FIRST Lady Esther Lungu has been appointed the Special Olympics 50th anniversary ambassador for the African region to champion the inclusion of people with intellectual disabilities in sport.

During the unveiling ceremony of the First Lady as ambassador at a Special Olympics leadership academy at Olympic Youth Development Centre in Lusaka yesterday, Lungu called on leaders to use God-given capabilities to ensure that no person with intellectual ability was left behind.

She advised the Special Olympics leaders to remember that leadership was servanthood and should strive to make a difference in society where the intellectually disabled are side-lined.

“I am humbled to serve as a liberating champion of those in Africa with intellectual disabilities. In most parts of the world including Africa, persons with disabilities still battle for inclusion in mainstream development,” Lungu said.

She was saddened that the intellectual disabled are hidden from society by their own family members.

“They have suffered the worst forms of abuse and discrimination, mostly unseen and in some cases, their own families hide them away because they are ashamed.

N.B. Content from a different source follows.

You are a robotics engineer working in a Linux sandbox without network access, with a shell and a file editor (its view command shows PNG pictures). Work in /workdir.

They deserve to be treated with respect and have an opportunity to be included,” Lungu said.

She encouraged the Special Olympics athletes not to allow criticism to discourage them but follow their vision.

Meanwhile, Special Olympics African region president and managing director Charles Nyambe said the appointment of the first lady was activated from her passion for persons with disabilities.

Nyambe said the committee was confident Lungu will help in championing for inclusion of persons with special needs through sport.

“She has shown so much passion for the disabled and we are glad to unveil her as our ambassador,” Nyambe said.

The Special Olympics celebrations to mark 50 years since it was created by Eunice Kennedy Shriver will start in January 2018.